Gli stabilimenti balneari hanno un impatto importante sull’economia italiana, poiché il settore del turismo rappresenta circa il 6% del PIL del paese.
A Fiumicino, una fascia costiera a un’ora di macchina da Roma, i privilegi delle spiagge e la mancanza di una legge nazionale che li regoli sono i principali – se non gli unici – punti di discussione.
Gli operatori dei beach club, conosciuti in Italia come “lidi”, vanno dalle aziende che noleggiano lettini e ombrelloni alle aziende che gestiscono ristoranti e bar sulla spiaggia.
Secondo le regole sulla concorrenza dell’UE – note come Direttiva Bolkstein, concordate nel 2006 – le licenze dei beach club saranno messe a gara a partire da gennaio 2026, una mossa che minaccia la tradizione in cui i locali notturni sono gestiti dalla stessa famiglia e tramandati di generazione in generazione.
Il governo italiano ha rispettato in ritardo una direttiva volta ad aumentare la competitività attraverso la liberalizzazione del mercato in diversi settori.
In risposta all’impatto della nuova legge, alcuni proprietari di stabilimenti balneari hanno scioperato, mentre altri si sono uniti per affrontare la sfida di perdere potenzialmente la licenza.
“Uno stile di vita tramandato di generazione in generazione.”
Marco Libre, titolare di uno stabilimento balneare, ha formato un gruppo che rappresenta 11 imprenditori su un tratto di due chilometri del litorale di Fiumicino.
“L’obiettivo di questa iniziativa è partecipare al bando che sembra ormai inevitabile utilizzando i nostri migliori strumenti e competenze come rete d’impresa”, ha affermato Lepre.
“La nostra idea è quella di condividere progetti che permettano al comune locale di distinguersi e ottenere i voti più alti”.
Libre ha spiegato che il modo in cui opera il settore in Italia è molto diverso da quello degli altri Stati membri dell’UE, poiché è dominato da aziende a conduzione familiare.
“Hanno investito risorse e creato uno stile di vita che è stato tramandato di generazione in generazione”, ha aggiunto Lepre.
Gli stabilimenti balneari hanno un impatto importante sull’economia italiana, poiché il settore del turismo rappresenta circa il 6% del PIL del paese.
Tuttavia, il Consiglio di Stato – l’organo amministrativo italiano che funge da controllo giuridico per la pubblica amministrazione – ha recentemente stabilito che le concessioni non possono essere rinnovate automaticamente, aggiungendosi agli effetti della procedura di infrazione avviata dalla Commissione Europea nel 2020.
Alcune organizzazioni commerciali italiane, inclusa l’associazione dei lavoratori portuali del paese, Federbalneari, hanno deciso di riporre la loro fiducia negli sforzi del governo per risolvere la controversia.
“Abbiamo deciso di non scioperare perché crediamo che sia meglio sedersi allo stesso tavolo con tutte le parti coinvolte e lavorare insieme sulla riforma”, ha detto a Euronews Marco Morelli, presidente della Confederazione italiana dei sindacati.
Morelli ha affermato: “Siamo preparati a qualsiasi scenario.
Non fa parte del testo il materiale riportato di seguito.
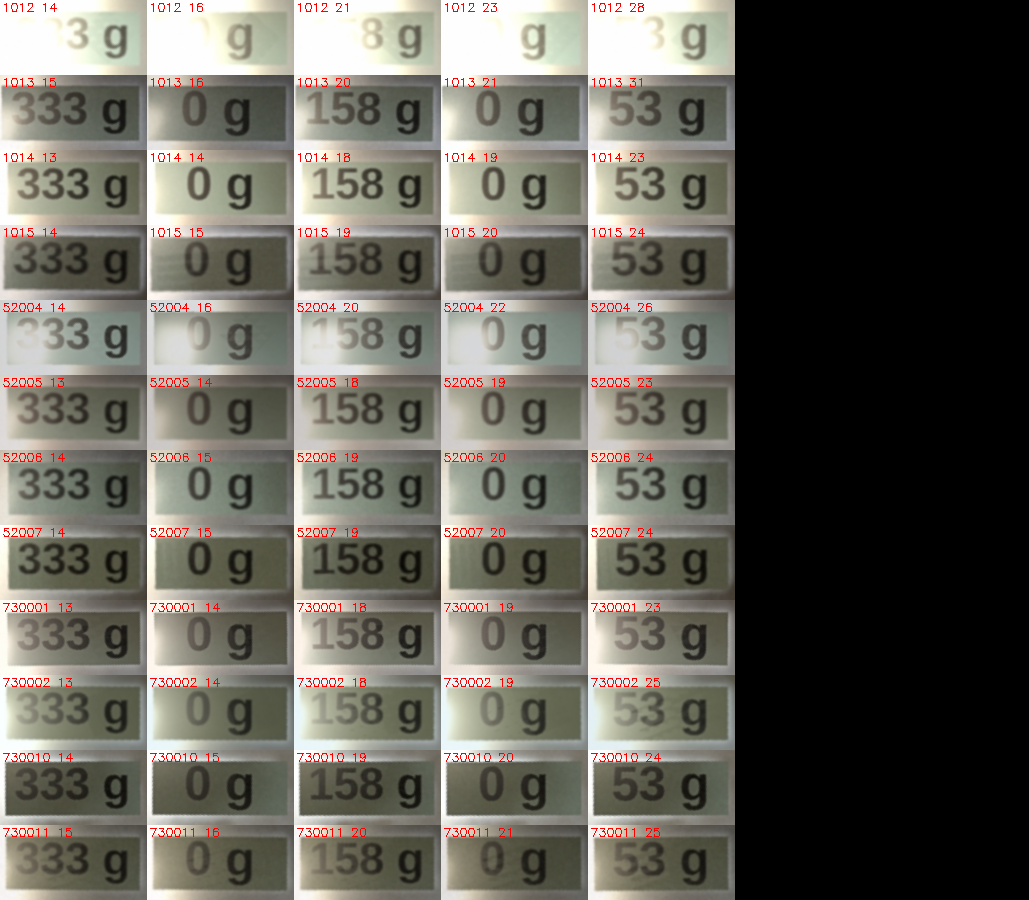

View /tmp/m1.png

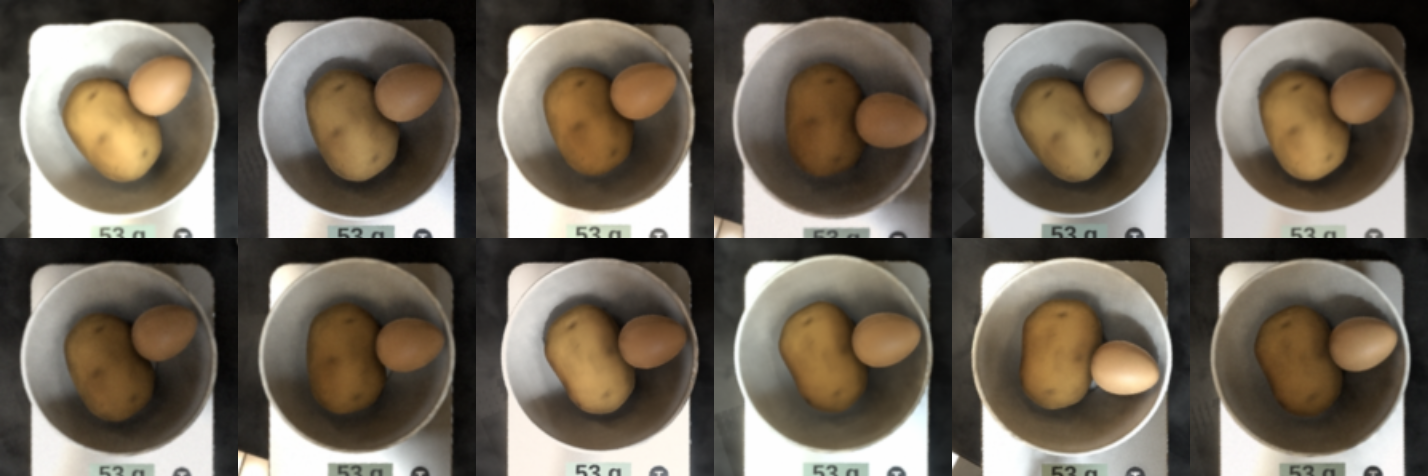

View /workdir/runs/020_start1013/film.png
Ci auguriamo che il governo faccia la sua parte coordinandosi con la Commissione europea in questi negoziati molto complessi ed estenuanti”.
“Il governo Meloni ha raggiunto un documento formale per negoziare la riforma con la Commissione. È la prima volta in 15 anni e confidiamo nell’azione del governo”.
Gli sono state inflitte pesanti multe
Come ha spiegato a Euronews Elonora Poli, responsabile del Centro ricerche sulle politiche europee, le spiagge in Italia sono di proprietà statale e possono essere gestite a scopo di lucro attraverso concessioni assegnate da enti locali come regioni o comuni.
“Ma con il tempo che stringe”, ha detto, “e con un quadro giuridico così ambiguo, le conseguenze per l’Italia dell’assenza di una legge nazionale potrebbero essere molto significative”.
“L’Italia rischia di essere colpita da multe salate”, ha aggiunto Poli.
«Non è un problema iniziato con il governo Meloni, ma piuttosto una questione con cui il Paese si confronta da anni».
“Abbiamo bisogno di regole a livello nazionale per determinare come rinnovare le assegnazioni delle concessioni. Tutti i comuni e le regioni devono poi applicare queste regole”, ha concluso.